If using flakes you could just for instance add another input. You can also set the input URLs to specific states of the nixpkgs repository by eg referencing specific commits. Then, you should be able to just, e.g., pick Firefox from unstable, another package from the current stable channel, and maybe a broken package from a pull request fixing said package.

If you are not using flakes you can also add system wide channels. IIRC you can then import these channels into your configuration.nix and select packages from the corresponding channels. But here the channels/inputs are not part of configuration itself in contrast to when using flakes.

[–] lambda@programming.dev 0 points 11 months ago (2 children)

There's no command to just update all packages without changing the nixos version?

[–] Makussu@feddit.de 0 points 11 months ago (1 children)

Update your channel & rebuild

[–] lambda@programming.dev 0 points 11 months ago (1 children)

Is that the equivalent to apt update and apt upgrade? I don't want to apt dist-upgrade lol

[–] Laser@feddit.de 0 points 11 months ago

When not using flakes, nixos-rebuild switch --upgrade is equivalent to apt update; apt upgrade. The equivalent to dist-upgrade is nix-channel add $NEW-CHANNEL-URL nixos and then performing a regular update.

[–] Laser@feddit.de 0 points 11 months ago (1 children)

I'm a bit confused about what you actually want? Do you just want to update your packages, but stay on the same NixOS version? Just continue like before. Do you want to stay on your current version, but use some packages from the next version? That should also be possible if you somehow include that channel in your configuration.nix (though I don't know how this would work in practice).

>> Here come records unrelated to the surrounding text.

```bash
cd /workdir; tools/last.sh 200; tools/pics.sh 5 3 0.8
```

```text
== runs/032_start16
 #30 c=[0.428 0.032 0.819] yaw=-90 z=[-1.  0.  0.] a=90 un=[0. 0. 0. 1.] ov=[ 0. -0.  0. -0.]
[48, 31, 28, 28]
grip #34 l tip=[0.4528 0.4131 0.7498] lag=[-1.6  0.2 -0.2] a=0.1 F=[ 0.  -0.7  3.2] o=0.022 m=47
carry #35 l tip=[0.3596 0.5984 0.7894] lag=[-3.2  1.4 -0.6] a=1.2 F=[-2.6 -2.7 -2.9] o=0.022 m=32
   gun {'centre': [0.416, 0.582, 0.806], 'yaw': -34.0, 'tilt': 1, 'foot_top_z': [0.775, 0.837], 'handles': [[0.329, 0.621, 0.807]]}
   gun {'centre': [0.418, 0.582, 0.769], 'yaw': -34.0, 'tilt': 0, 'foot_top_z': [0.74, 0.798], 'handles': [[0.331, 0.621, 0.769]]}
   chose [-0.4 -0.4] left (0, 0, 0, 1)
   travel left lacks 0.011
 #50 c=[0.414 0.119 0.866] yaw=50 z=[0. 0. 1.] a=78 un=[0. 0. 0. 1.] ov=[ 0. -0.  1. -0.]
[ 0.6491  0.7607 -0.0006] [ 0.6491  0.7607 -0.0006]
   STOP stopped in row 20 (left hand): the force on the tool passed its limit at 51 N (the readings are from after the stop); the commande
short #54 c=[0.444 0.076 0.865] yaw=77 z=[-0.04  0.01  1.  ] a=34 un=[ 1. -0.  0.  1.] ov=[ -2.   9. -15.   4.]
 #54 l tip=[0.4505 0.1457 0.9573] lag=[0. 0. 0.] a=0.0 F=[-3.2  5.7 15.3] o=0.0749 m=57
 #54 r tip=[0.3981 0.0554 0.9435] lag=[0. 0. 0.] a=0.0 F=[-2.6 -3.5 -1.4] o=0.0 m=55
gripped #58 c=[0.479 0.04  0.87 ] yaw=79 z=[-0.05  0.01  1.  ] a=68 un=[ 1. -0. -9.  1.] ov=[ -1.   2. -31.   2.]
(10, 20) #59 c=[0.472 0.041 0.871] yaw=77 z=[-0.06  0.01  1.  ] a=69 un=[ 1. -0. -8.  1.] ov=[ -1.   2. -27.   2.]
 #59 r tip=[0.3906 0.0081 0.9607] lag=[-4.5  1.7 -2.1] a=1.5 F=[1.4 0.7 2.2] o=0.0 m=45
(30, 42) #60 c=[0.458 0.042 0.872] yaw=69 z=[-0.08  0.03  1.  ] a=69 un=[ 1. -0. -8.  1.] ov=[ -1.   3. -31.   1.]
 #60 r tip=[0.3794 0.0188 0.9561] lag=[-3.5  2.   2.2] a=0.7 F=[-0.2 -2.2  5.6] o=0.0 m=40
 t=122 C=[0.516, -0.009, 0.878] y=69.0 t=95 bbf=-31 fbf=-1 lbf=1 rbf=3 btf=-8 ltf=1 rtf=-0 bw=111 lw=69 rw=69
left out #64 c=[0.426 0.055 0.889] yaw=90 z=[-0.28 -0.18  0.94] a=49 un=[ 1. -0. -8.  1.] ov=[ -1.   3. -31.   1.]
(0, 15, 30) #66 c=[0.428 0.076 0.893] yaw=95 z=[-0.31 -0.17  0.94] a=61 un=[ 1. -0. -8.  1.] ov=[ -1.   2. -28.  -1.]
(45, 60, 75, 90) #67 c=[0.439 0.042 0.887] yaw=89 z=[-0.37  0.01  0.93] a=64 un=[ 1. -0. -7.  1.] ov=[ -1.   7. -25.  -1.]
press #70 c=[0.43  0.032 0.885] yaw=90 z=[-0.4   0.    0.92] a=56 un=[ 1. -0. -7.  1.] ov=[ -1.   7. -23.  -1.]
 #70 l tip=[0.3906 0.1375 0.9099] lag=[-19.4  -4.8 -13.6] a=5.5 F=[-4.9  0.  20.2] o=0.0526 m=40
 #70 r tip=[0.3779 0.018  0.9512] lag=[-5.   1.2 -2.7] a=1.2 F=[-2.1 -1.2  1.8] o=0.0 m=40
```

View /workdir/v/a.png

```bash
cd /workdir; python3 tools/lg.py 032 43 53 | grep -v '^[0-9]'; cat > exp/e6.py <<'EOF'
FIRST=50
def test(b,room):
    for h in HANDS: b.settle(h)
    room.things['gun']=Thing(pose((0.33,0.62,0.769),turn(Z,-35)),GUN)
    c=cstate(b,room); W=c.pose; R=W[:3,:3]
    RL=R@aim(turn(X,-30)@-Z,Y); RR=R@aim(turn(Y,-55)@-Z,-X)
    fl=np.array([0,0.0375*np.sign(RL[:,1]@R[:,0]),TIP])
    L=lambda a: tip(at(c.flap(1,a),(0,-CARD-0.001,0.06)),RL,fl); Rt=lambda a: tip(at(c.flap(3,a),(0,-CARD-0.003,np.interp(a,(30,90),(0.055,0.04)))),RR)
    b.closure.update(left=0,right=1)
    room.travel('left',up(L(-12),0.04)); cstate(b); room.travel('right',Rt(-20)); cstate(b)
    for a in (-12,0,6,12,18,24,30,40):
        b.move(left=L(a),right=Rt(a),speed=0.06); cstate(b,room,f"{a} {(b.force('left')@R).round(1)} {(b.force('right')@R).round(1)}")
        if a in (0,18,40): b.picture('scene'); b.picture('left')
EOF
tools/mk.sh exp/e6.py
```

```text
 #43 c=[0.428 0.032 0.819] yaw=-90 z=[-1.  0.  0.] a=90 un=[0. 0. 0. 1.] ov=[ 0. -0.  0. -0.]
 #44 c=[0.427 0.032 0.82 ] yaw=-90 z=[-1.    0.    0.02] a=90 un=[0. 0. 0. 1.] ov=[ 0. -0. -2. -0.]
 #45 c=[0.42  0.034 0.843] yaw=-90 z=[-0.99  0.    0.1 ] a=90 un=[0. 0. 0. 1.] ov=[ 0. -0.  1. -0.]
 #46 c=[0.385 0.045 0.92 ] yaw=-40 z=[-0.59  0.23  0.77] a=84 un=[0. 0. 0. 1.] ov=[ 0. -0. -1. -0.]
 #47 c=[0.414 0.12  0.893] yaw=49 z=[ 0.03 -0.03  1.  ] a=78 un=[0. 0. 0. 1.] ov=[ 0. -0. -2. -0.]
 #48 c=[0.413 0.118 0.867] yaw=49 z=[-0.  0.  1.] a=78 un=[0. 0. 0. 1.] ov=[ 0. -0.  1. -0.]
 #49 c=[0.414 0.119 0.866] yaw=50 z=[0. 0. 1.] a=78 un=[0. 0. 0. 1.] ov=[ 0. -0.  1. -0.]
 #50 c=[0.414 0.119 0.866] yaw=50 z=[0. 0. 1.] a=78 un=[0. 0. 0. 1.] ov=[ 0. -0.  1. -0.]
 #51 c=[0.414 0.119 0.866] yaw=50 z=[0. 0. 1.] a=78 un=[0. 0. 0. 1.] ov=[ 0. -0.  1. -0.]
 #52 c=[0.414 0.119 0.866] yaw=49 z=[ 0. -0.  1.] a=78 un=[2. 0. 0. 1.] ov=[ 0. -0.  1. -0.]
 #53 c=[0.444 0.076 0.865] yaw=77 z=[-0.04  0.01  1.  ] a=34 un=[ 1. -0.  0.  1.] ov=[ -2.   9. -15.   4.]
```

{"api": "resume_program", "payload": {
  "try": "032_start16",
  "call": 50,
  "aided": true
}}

Personally, I just run with unstable though, then the releases aren't that important.

[–] lambda@programming.dev 0 points 11 months ago (1 children)

I think I thought unstable would mean, well, unstable. Like nightly releases or something. Would you use unstable for Firefox?

[–] Laser@feddit.de 0 points 11 months ago

I think unstable and the fixed versions use the same Firefox package, so you wouldn't gain anything. The difference is rather in libraries that get used and how the distribution does things. For example, the changes listed in https://nixos.org/manual/nixos/stable/release-notes#sec-release-23.11-incompatibilities just appeared mostly one by one for me; one day, I wanted to update my system and got the error that the fonts option got renamed, so I had to change my configuration.

The fonts.fonts and fonts.enableDefaultFonts options have been renamed to fonts.packages and fonts.enableDefaultPackages respectively.

While when using a fixed point release, these changes won't happen. Only when you switch releases. That's what "unstable" refers to.